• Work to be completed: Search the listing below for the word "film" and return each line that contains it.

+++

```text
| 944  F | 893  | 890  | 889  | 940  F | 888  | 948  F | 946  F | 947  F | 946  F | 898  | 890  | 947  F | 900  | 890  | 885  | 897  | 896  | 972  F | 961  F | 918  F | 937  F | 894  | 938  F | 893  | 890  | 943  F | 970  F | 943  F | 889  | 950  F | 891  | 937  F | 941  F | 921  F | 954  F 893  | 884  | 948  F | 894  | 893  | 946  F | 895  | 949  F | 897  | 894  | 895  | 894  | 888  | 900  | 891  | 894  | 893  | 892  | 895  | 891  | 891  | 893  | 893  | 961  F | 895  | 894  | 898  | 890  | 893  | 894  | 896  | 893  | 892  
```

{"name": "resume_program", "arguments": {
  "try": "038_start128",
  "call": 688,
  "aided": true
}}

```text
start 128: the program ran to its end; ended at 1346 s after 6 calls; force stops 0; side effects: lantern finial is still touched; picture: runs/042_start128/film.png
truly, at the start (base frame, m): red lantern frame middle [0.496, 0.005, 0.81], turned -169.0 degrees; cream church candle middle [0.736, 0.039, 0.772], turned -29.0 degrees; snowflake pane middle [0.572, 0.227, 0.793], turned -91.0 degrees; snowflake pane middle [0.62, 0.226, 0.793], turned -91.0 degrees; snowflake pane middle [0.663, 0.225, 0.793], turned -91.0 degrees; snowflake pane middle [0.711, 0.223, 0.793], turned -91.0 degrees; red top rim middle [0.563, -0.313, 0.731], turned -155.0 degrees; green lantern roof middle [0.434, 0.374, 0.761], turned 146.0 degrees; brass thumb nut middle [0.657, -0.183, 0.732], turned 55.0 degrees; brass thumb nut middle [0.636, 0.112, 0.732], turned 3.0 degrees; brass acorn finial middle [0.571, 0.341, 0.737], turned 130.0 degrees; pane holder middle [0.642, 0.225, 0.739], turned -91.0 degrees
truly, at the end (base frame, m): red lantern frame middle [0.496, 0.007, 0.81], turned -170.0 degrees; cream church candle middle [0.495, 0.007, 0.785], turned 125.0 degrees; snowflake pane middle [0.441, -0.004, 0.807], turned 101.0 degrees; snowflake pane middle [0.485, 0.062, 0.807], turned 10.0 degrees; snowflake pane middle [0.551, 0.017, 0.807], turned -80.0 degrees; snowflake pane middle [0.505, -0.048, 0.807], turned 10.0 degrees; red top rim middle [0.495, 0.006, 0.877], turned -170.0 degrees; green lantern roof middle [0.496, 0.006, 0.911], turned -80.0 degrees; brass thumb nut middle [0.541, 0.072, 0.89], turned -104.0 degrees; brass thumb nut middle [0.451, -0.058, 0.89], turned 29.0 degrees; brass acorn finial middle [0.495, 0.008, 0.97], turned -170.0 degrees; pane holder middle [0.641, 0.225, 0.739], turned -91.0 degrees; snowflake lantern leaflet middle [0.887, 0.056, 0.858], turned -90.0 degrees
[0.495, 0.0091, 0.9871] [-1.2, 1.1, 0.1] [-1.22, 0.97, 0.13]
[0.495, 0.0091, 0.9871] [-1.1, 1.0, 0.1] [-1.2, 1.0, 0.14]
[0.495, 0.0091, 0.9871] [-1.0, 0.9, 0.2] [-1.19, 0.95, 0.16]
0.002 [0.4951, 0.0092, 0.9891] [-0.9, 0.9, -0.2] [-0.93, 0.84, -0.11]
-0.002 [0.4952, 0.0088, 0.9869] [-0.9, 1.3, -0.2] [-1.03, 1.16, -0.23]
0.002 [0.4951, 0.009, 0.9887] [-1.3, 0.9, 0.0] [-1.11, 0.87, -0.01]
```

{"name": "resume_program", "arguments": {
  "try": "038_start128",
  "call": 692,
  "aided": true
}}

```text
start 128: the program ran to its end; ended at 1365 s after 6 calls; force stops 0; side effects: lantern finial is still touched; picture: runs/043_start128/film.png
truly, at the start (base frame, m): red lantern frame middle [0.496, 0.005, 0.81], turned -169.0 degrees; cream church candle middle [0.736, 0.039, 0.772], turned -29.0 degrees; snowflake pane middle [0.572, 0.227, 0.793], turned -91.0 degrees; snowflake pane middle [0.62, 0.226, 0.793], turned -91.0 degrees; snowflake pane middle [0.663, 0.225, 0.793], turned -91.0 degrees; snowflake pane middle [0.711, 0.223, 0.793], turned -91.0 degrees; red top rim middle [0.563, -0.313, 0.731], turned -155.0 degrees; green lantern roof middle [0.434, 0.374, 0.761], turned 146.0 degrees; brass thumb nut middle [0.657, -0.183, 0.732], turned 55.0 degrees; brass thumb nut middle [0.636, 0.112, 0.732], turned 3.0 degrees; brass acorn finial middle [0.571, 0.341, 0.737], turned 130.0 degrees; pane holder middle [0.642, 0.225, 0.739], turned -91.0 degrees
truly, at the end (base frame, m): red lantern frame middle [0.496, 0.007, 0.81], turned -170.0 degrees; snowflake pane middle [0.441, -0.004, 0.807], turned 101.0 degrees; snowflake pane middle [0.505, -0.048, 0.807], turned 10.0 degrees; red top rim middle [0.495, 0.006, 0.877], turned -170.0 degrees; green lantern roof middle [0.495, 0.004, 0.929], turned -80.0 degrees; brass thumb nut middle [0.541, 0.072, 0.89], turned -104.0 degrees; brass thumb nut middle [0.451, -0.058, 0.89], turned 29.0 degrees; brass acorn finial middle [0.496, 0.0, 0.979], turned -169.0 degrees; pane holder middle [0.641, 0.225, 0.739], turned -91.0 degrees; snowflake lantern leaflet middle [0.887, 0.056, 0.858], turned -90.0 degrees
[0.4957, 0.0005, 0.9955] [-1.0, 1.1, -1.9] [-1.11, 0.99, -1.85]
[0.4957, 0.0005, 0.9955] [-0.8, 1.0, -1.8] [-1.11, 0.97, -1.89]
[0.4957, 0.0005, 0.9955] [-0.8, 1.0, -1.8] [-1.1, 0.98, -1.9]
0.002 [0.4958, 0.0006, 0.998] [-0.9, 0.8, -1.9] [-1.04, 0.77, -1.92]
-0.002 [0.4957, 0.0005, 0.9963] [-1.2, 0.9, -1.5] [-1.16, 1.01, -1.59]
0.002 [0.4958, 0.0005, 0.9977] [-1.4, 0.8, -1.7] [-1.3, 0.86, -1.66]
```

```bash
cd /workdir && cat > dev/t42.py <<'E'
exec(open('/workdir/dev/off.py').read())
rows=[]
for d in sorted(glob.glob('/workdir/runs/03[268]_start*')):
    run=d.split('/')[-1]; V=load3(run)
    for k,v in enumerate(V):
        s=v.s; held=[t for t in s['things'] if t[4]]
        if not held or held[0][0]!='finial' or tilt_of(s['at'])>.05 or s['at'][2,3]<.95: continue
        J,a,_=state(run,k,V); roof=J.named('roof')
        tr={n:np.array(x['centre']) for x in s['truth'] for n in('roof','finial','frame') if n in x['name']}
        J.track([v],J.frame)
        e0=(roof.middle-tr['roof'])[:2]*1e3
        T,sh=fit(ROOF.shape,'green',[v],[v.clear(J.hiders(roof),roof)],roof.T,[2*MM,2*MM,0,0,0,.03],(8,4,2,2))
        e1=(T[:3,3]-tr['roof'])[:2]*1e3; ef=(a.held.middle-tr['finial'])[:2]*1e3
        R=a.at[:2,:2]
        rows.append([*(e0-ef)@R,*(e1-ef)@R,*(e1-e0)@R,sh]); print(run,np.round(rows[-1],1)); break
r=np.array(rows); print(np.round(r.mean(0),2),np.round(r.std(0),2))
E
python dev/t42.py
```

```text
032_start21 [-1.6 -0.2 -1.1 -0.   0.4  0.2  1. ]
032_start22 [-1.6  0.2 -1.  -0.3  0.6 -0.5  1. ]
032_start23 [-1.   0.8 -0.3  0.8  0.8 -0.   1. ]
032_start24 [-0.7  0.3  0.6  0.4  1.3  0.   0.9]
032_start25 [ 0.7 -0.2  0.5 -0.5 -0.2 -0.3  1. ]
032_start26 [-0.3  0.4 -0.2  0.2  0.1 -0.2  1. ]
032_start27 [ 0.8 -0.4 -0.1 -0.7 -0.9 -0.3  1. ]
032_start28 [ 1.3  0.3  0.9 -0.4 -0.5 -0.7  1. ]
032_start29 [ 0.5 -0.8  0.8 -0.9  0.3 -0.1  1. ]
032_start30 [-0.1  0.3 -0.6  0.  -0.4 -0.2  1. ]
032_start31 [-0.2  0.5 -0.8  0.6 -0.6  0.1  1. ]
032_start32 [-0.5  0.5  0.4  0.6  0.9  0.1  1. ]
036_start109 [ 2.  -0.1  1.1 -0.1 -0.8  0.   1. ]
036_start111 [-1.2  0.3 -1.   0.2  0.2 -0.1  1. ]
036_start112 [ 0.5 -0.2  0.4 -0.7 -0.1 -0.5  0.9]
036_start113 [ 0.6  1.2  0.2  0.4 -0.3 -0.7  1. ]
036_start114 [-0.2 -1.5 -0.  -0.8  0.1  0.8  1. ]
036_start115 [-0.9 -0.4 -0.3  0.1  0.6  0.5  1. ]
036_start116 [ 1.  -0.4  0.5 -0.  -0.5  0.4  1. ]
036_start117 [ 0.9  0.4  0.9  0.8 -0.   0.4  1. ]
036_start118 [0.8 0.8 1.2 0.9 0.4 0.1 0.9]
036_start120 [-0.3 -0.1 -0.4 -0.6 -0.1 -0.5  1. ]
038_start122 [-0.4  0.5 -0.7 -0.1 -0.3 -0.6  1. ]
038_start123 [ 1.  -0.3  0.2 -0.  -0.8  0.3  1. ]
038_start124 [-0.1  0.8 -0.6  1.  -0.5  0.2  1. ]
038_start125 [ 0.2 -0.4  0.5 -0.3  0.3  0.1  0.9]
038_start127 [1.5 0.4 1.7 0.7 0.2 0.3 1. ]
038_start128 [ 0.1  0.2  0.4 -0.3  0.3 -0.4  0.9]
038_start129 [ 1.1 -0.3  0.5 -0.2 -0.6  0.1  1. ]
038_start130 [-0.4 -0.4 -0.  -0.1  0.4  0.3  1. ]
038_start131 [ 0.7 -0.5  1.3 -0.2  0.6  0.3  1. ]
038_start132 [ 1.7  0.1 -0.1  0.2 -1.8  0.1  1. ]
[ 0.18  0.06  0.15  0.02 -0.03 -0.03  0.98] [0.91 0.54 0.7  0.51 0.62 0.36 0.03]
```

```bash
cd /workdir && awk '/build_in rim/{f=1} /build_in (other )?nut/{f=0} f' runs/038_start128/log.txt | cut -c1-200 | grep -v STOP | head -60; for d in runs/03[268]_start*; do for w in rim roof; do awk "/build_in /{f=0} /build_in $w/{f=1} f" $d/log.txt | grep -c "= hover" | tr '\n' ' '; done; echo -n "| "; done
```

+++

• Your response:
start 128: the program ran to its end; ended at 1346 s after 6 calls; force stops 0; side effects: lantern finial is still touched; picture: runs/042_start128/film.png
start 128: the program ran to its end; ended at 1365 s after 6 calls; force stops 0; side effects: lantern finial is still touched; picture: runs/043_start128/film.png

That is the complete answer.